Morgan Stanley Wants 'More Wallet from Clients'

Morgan Stanley's wealth management team wants clients to do more business with the firm, whether that means moving more of their investment assets there, taking out loans or performing basic cash management, senior executives said on Monday.

This summer, the Wall Street bank is rolling out a new initiative for wealth clients called "premiere cash management," which includes online bill paying and checking, as well as fraud monitoring and insurance.

"We are very interested in capturing more wallet from clients where we don't have the entire wallet, with additional services we will provide," Shelley O'Connor, Morgan Stanley's co-head of wealth management, said at the Reuters Wealth Management Summit in New York. "That will be a key focus."

Morgan Stanley currently has 3.5 million households as wealth clients. The bank wants to grow the number of clients it has, but is even more interested in doing additional business with existing clients - particularly those with more than $1 million in investable assets, O'Connor and her counterpart, Andy Saperstein, told Reuters.

Morgan Stanley's push to be a bigger part of its clients' financial lives is not new, but it is more of a focus now.
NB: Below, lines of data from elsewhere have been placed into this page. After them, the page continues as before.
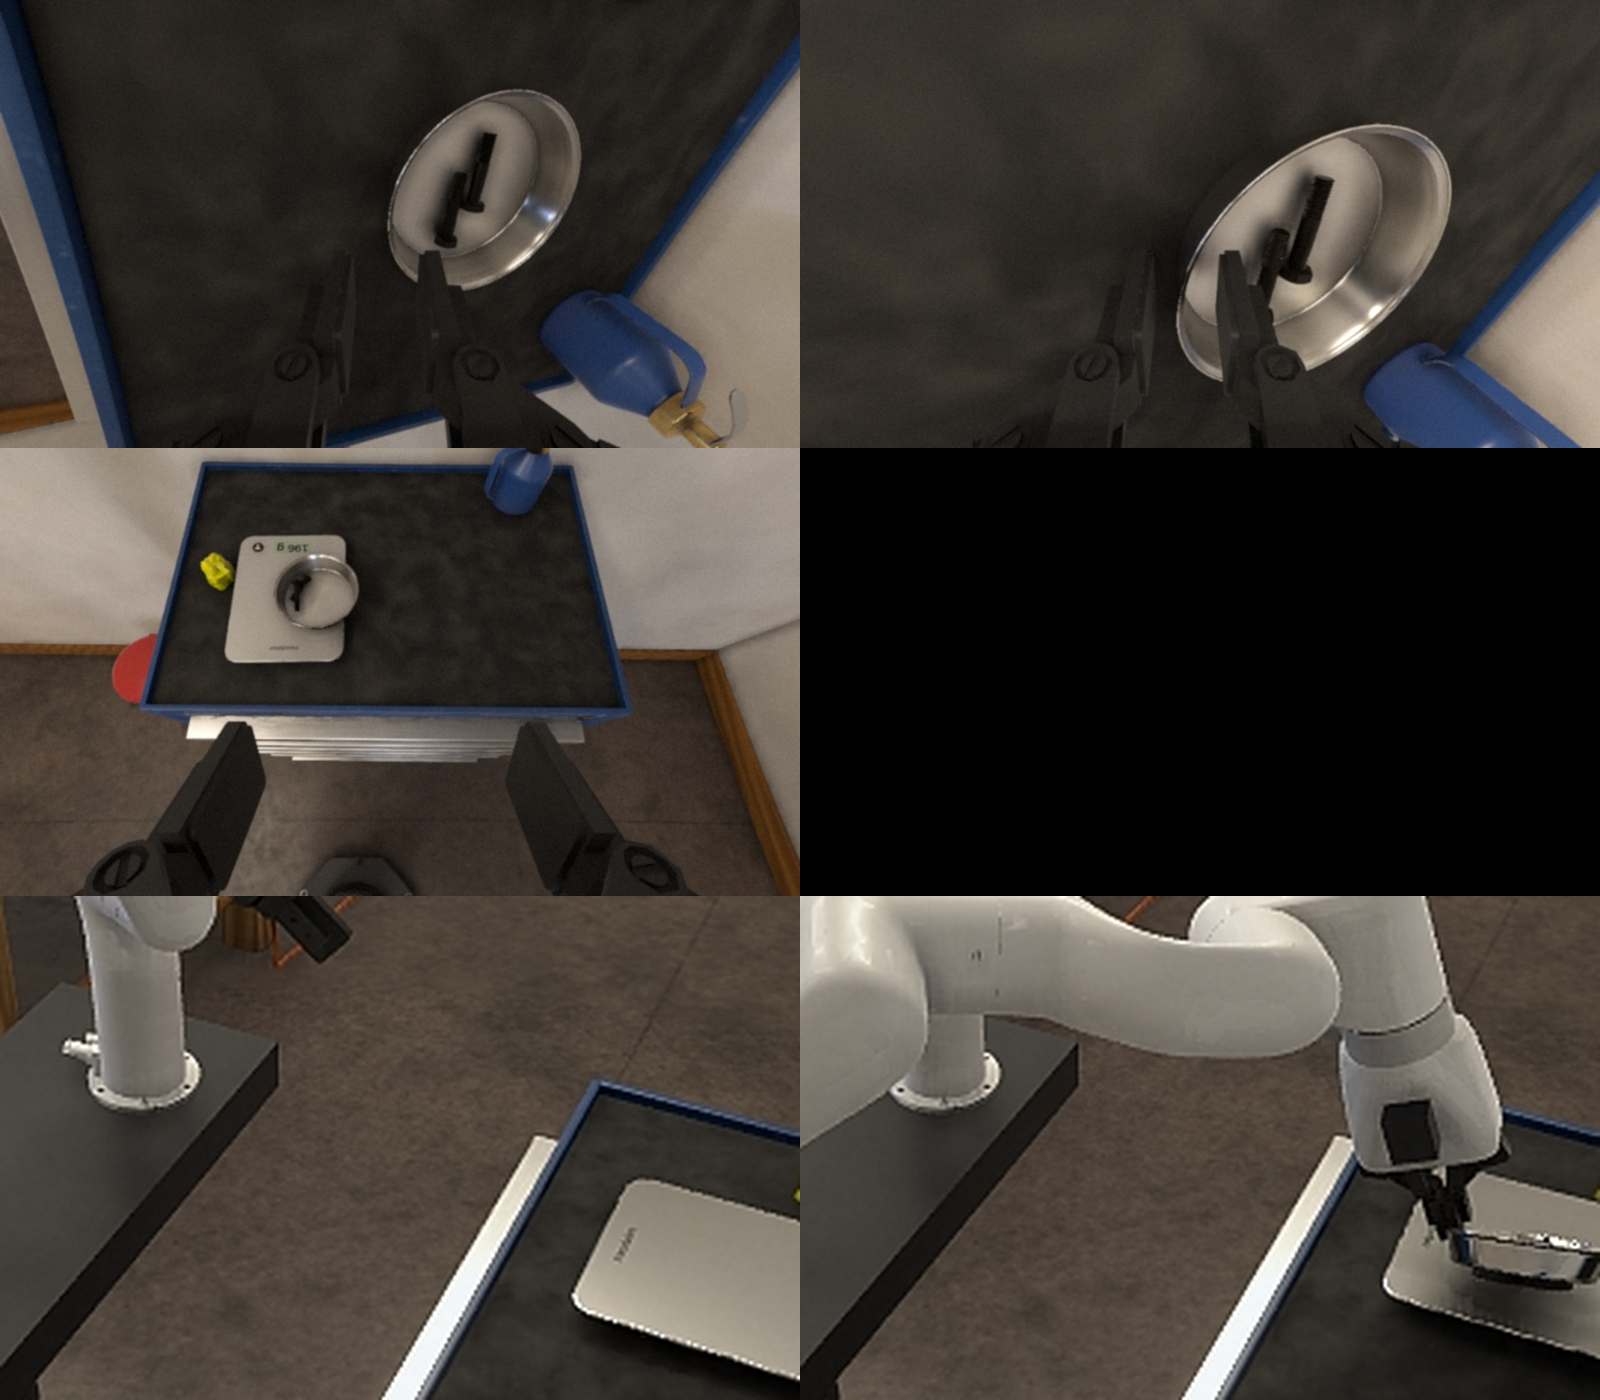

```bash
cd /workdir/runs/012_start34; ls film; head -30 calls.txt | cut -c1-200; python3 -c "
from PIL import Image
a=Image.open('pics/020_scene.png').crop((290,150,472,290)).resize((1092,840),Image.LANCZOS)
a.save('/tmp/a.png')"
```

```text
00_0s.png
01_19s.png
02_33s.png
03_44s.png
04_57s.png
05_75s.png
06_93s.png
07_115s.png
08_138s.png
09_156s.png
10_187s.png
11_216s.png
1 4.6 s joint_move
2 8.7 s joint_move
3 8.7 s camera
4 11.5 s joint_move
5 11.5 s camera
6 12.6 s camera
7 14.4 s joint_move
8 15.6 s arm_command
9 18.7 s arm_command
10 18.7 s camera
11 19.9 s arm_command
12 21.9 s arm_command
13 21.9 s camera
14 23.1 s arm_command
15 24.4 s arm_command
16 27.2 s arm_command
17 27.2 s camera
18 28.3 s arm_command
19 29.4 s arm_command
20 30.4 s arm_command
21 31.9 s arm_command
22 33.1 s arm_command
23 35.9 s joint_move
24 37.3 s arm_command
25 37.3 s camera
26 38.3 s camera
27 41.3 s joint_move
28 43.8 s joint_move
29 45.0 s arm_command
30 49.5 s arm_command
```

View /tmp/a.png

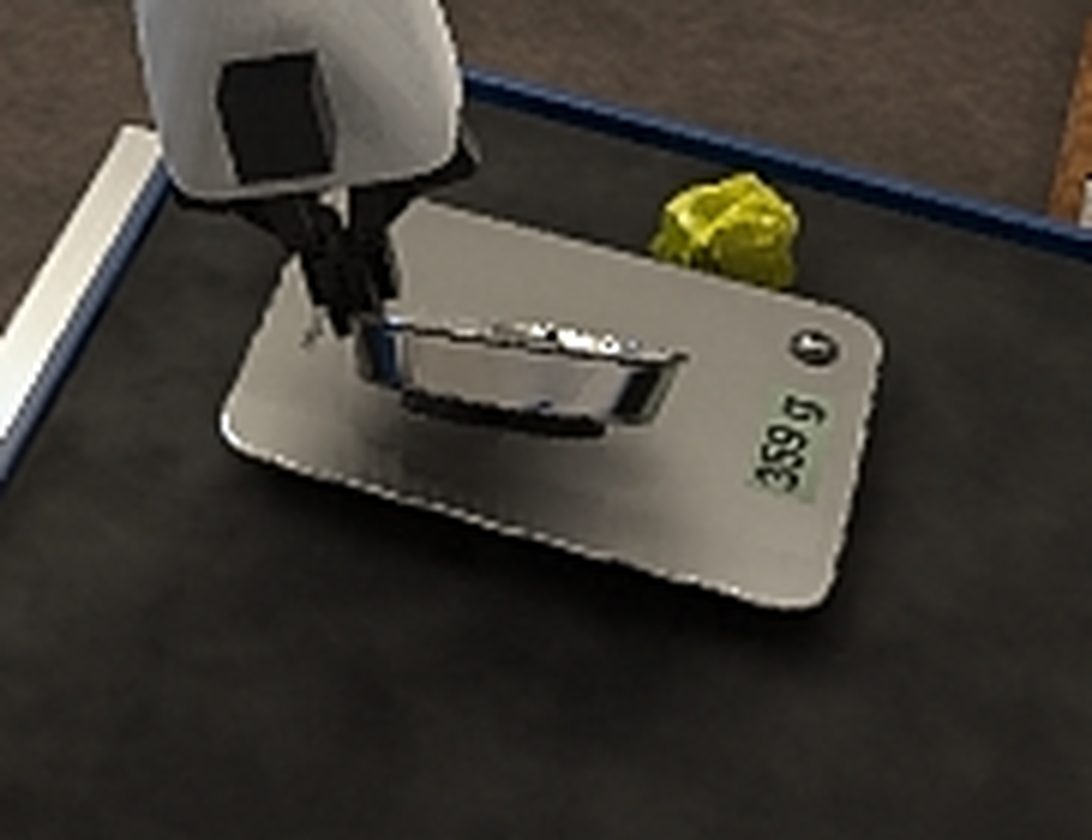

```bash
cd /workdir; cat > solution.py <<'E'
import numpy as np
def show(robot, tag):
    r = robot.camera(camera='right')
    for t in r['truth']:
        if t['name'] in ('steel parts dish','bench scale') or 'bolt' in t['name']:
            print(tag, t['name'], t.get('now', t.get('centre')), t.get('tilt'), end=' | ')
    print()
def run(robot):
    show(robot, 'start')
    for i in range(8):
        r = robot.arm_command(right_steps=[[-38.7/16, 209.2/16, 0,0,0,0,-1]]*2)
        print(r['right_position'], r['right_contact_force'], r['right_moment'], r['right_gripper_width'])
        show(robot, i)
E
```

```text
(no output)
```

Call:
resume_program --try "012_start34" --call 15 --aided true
The wealth management industry broadly is coming under pressure from automated investing platforms like Wealthfront Inc and Betterment LLC, which offer investment advice at a much lower cost than traditional brokerage firms. In turn, Morgan Stanley and its peers are looking for ways to offer more services to clients, to make the role of a financial adviser more valuable.

According to a handout provided by Morgan Stanley, it has been evolving its business model to become more of a "family wealth manager" that provides a range of services, from creating investment portfolios to philanthropy management and "lifestyle advisory."

In the past, clients might work with a number of different firms to invest their assets, but that trend is changing, Saperstein said.

"We're starting to see a trend towards consolidation ... to capture those assets," he said.

Morgan executives say they also interested in attracting new clients, particularly millennials, and are looking at creating new roles on wealth teams to cater to them.

"We might have hoodies, maybe people with pinstripe hoods," Saperstein joked.